Lent 2017 - Finding God in All Things

As we learned last week, nothing is separate from our life with God. He is always speaking to us, always sowing seeds of his grace in both the miraculous and the mundane. If we want them to grow, we must tend to them with time and attention. Ignatius' most well-known exercise is called the Examen. It is a daily 15-minute practice designed to help us find God in all things by increasing our awareness and receptivity to his activity and presence in the fabric of our everyday life.

When writing a story, a good author wastes nothing. Even details and events that seem inconsequential become woven into the characters and story arc. The Examen is about seeing our whole life as just such a story, which God is unfolding day by day, wasting nothing.
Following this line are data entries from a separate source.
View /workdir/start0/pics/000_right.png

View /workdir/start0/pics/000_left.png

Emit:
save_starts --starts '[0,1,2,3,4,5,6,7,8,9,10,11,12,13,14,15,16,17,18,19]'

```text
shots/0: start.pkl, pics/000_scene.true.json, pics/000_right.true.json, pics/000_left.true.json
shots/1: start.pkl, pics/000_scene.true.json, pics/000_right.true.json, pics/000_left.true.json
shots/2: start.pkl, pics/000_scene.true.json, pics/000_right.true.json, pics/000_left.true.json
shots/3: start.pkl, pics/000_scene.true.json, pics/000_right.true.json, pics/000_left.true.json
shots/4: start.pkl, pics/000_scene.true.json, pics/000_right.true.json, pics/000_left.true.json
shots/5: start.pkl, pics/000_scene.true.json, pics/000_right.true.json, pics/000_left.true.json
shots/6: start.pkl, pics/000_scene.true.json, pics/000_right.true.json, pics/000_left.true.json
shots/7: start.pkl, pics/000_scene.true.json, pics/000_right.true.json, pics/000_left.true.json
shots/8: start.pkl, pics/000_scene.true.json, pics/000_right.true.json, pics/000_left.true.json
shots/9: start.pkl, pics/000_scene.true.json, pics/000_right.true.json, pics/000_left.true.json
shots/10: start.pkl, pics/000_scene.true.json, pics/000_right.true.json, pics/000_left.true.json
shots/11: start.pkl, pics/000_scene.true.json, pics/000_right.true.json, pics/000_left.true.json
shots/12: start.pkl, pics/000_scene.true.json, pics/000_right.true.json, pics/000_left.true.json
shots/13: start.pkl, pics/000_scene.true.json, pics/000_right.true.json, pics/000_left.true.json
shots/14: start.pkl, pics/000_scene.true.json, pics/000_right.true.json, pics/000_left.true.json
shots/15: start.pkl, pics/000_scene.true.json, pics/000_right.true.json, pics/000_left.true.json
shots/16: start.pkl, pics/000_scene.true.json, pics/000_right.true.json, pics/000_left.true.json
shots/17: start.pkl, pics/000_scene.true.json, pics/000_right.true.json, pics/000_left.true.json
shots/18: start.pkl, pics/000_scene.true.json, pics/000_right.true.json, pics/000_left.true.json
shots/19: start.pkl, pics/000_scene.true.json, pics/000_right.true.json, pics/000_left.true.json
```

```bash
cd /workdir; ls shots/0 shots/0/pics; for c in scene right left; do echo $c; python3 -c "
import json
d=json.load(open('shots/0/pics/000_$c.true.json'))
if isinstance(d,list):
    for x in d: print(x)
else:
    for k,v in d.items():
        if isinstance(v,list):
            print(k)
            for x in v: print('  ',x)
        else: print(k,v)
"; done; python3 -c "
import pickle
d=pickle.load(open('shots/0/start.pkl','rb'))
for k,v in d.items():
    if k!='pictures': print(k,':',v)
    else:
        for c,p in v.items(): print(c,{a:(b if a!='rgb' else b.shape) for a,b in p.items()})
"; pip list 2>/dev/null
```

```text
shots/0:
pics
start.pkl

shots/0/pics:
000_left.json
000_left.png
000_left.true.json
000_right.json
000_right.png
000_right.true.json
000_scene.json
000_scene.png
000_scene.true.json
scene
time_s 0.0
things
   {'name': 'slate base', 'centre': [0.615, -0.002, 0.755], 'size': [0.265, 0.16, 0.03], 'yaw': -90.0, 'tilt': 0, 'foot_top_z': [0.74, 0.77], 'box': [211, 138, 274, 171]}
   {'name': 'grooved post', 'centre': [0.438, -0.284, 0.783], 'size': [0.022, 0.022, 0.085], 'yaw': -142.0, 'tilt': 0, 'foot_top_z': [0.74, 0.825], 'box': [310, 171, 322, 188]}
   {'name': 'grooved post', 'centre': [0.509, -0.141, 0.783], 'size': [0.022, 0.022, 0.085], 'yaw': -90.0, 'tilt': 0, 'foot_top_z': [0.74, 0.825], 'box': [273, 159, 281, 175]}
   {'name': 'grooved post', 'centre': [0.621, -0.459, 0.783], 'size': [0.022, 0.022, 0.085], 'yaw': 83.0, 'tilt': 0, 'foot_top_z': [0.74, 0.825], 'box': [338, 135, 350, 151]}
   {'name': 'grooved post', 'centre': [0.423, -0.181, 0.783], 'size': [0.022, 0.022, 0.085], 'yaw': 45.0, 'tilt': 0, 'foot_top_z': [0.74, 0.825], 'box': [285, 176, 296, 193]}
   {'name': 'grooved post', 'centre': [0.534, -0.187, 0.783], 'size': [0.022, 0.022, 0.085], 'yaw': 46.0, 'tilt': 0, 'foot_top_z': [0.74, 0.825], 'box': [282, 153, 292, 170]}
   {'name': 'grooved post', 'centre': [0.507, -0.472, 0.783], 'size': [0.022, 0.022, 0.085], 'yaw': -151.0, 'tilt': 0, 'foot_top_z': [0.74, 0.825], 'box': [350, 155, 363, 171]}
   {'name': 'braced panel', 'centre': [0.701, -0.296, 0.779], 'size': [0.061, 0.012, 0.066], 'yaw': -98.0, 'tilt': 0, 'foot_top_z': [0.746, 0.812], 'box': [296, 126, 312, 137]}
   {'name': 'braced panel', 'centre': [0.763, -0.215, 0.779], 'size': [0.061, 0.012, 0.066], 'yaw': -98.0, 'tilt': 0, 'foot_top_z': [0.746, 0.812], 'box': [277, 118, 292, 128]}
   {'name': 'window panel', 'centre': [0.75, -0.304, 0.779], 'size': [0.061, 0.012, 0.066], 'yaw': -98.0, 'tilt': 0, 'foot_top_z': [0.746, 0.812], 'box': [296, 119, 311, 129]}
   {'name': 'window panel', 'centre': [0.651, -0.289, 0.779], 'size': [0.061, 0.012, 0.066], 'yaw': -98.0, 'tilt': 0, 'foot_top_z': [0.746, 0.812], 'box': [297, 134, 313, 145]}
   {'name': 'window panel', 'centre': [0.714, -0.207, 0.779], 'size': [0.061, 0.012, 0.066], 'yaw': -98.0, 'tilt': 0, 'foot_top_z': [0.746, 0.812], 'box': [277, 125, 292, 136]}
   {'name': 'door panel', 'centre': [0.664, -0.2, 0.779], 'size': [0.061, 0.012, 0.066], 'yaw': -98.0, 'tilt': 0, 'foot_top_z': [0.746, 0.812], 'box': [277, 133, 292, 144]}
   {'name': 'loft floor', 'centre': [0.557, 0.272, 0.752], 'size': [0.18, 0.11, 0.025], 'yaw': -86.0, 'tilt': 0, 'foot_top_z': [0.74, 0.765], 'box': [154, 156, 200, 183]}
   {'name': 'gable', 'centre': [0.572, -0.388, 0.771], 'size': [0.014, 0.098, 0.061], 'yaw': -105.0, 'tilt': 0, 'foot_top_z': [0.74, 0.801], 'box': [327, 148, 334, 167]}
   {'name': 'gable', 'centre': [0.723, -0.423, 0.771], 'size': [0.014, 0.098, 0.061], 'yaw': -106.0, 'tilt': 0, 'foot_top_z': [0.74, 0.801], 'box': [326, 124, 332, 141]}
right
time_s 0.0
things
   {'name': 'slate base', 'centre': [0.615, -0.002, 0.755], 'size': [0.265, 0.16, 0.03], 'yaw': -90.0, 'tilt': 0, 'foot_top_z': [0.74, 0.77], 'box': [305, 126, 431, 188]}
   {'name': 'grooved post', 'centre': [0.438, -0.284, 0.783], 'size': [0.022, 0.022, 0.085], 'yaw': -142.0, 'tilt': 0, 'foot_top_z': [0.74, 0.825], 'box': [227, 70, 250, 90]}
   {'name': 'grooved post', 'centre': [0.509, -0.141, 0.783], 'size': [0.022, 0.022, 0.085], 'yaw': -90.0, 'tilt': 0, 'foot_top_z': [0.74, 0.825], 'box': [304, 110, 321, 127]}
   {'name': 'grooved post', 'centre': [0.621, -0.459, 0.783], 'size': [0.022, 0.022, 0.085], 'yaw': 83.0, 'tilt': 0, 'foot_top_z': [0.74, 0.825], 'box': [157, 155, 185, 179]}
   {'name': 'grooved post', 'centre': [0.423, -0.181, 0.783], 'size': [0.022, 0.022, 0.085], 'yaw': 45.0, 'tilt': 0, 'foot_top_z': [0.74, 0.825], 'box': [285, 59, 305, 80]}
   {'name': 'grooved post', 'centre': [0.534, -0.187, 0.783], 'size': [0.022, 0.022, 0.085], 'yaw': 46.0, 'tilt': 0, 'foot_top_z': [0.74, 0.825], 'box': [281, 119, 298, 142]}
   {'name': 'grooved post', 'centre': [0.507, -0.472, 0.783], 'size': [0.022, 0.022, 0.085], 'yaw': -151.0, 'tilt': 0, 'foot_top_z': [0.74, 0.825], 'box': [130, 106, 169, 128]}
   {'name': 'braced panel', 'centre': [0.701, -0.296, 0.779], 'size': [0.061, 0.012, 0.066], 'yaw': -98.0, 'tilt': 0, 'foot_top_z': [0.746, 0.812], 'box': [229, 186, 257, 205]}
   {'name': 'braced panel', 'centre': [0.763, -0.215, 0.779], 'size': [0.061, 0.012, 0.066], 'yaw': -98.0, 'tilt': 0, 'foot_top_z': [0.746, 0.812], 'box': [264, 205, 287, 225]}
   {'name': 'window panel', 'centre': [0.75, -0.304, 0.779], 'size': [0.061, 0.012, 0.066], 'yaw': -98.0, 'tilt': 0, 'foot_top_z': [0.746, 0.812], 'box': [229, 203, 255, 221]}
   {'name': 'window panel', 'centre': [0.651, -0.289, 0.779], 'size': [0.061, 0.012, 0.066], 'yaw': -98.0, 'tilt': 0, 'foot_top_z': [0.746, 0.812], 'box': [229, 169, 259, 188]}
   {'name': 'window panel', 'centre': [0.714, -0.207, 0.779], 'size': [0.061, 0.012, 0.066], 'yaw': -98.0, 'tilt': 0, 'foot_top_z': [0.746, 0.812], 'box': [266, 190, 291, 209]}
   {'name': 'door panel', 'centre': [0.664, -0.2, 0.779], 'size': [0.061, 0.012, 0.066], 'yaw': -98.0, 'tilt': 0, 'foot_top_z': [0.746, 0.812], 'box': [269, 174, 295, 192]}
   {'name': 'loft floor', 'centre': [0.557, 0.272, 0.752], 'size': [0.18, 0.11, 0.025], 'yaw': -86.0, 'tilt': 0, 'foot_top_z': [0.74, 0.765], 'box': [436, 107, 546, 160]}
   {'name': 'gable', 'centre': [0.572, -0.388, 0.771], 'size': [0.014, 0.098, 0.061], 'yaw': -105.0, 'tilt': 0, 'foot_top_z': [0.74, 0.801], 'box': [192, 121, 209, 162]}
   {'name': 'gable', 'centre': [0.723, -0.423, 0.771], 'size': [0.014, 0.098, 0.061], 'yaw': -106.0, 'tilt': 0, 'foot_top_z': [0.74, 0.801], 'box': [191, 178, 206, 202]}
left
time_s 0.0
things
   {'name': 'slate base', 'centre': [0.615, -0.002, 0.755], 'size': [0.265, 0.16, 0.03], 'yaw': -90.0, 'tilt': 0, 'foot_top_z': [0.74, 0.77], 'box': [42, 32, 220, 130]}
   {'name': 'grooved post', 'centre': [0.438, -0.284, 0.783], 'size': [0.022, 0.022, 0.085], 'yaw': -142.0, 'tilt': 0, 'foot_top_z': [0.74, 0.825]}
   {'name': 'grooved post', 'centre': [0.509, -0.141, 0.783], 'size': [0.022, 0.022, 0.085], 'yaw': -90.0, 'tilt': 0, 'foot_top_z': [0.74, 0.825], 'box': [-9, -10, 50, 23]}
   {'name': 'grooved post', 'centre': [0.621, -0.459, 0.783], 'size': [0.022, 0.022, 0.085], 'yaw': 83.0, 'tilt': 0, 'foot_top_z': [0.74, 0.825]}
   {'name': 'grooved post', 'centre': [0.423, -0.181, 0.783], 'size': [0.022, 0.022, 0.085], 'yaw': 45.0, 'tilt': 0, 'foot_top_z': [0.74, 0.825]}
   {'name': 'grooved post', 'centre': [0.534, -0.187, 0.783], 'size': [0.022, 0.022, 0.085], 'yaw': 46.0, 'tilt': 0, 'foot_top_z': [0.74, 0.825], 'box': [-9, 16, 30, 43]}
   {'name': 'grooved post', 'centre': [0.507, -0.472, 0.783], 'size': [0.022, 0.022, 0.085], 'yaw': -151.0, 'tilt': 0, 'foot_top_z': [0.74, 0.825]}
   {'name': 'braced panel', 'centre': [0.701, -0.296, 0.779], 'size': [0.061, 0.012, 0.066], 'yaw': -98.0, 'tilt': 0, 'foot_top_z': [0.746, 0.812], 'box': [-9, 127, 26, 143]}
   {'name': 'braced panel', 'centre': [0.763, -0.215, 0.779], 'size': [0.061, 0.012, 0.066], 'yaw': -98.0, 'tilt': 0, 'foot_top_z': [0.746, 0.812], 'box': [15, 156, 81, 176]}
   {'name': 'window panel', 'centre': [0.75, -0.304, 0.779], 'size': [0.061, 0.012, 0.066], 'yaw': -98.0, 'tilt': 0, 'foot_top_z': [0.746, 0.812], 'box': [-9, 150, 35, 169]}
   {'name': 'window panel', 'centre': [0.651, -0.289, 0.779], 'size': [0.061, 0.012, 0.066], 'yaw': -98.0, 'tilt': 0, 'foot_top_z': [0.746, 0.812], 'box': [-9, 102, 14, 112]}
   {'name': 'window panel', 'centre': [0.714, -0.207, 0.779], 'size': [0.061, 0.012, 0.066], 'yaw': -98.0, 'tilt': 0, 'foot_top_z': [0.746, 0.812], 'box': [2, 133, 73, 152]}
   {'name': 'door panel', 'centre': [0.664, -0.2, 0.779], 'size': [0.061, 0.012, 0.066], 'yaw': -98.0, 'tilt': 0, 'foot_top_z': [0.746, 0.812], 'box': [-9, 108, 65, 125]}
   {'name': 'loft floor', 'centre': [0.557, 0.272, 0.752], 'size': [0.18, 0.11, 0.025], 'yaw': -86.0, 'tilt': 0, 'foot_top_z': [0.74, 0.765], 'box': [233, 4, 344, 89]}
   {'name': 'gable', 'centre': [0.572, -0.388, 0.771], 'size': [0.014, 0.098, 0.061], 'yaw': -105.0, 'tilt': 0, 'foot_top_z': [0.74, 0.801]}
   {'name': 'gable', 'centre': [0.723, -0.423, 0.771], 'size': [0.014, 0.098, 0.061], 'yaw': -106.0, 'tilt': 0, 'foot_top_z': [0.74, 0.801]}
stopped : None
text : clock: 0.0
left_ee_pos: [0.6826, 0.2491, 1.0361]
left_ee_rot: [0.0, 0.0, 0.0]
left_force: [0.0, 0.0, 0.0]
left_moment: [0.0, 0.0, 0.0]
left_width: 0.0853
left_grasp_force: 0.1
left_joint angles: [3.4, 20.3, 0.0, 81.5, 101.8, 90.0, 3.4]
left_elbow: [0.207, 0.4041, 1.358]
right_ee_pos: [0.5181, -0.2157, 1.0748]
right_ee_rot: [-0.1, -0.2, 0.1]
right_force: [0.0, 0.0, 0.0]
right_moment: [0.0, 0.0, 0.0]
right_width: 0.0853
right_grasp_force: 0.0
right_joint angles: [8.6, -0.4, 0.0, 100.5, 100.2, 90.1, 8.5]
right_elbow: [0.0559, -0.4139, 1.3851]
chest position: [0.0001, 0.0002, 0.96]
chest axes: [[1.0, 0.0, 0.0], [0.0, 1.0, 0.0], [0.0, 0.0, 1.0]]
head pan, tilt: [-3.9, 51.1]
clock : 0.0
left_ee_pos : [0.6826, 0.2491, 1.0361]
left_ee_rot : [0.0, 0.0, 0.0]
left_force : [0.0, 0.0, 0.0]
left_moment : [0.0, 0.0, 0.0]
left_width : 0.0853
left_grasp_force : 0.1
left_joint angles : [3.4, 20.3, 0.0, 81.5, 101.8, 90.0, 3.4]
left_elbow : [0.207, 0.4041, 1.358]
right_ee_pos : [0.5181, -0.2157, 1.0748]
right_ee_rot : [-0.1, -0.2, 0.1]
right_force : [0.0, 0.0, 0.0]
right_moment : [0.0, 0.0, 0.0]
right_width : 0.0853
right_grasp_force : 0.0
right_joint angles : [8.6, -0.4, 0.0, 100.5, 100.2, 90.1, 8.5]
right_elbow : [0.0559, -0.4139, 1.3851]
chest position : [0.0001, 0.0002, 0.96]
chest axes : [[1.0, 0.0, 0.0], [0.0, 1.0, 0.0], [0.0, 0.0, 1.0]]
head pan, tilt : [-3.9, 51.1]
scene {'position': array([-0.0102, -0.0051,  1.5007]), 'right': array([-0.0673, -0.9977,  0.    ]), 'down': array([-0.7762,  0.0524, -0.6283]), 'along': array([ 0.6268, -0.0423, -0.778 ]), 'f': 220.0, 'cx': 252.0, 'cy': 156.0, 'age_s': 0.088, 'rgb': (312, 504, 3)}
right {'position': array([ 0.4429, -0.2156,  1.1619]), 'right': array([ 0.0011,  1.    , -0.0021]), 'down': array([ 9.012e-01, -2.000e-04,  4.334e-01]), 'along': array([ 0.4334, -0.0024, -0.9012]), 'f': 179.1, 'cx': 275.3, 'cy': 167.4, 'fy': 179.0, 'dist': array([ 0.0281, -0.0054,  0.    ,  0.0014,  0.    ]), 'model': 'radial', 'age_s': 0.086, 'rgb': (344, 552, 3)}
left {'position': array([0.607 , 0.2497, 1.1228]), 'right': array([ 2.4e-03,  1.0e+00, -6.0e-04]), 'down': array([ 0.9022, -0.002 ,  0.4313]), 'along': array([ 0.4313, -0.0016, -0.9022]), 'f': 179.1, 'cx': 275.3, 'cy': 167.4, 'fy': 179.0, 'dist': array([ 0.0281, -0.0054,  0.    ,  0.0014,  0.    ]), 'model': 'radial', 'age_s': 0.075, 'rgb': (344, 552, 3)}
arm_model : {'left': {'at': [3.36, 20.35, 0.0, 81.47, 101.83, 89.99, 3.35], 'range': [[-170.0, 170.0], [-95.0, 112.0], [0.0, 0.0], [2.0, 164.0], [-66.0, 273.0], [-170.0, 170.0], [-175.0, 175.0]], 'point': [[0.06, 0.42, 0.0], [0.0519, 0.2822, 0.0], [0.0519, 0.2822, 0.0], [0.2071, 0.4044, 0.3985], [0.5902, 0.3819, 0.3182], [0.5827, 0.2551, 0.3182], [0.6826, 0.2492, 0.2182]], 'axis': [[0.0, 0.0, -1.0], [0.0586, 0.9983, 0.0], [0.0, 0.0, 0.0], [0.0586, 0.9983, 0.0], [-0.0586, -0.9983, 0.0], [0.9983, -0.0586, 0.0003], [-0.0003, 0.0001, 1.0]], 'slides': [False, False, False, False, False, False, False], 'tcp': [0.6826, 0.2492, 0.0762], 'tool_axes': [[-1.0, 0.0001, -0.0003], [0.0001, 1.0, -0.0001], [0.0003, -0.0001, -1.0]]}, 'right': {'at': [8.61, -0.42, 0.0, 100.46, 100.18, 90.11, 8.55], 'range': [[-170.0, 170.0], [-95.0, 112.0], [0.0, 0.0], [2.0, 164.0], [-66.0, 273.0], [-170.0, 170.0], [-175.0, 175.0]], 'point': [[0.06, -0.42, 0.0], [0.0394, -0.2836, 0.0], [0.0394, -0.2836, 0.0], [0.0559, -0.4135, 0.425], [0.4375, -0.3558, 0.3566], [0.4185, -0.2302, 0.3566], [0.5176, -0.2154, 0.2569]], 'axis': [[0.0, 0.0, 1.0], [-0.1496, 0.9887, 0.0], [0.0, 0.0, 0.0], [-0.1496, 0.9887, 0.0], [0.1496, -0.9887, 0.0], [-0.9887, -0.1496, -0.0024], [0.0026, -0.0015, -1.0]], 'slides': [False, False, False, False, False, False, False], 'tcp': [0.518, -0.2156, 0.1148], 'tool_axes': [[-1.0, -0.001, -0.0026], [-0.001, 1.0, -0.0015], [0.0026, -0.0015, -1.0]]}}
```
In all things he wants to shape us into the image of Christ. We cooperate by being attentive to all the little ways the Holy Spirit continues his creative work. The Examen involves remembering and reflecting on your whole day, trying to be attentive to the way God was at work. There are five steps to this exercise:

  1. Seek the Light. The promised gifts of the Holy Spirit include illumination, conviction, comfort, guidance, and transformation. Pray for the light of the Holy Spirit to help you see the blur of the day with clarity, even the things you don’t want to remember.
  2. Give thanks. Express gratitude for your day, for life and all God’s blessings. This frames our reflection on the day in thankfulness, preparing us to see everything as a gift, in and through which we can be led to love and listen to God.
  3. Reflect. Take the most time here. Carefully go back through the day—the big, small, good, bad, and ugly. Even the most dark or insignificant of things contains the presence of God. Choose and focus on a few events that stand out, noticing where and how…
    1. my conscience was moved
    2. emotions, desires, or habits influenced me, good or bad
    3. an event or encounter stuck with me—a scenario or conversation I keep running in my head
    4. a thought, word, feeling, or action led me toward or away from God

      In these events, how was God was speaking to me? How did I respond? How did I rely on God? How might I have forgotten or wandered from God? Why did I think and act the way I did? What can I learn about myself from it? What can I learn about God from it?
  4. Respond. Thank God for his presence, guidance, and gracious care. Own up to your failures; ask for forgiveness and for God to transform your heart.
  5. Resolve. Look to tomorrow. Hear Jesus’ words in the parable of the sower: “Through their resolve, they bear fruit.” Ask for continued grace for the future, to be ever more attentive to God’s presence in everything and to respond to these situations with discernment and love.

Take 15 minutes to do this exercise today, ideally in the evening. If you keep one discipline from this season as a part of your everyday life, the Examen is a great choice. Consider repeating a form of this exercise daily throughout Lent. Time and repetition is essential to opening our awareness to God.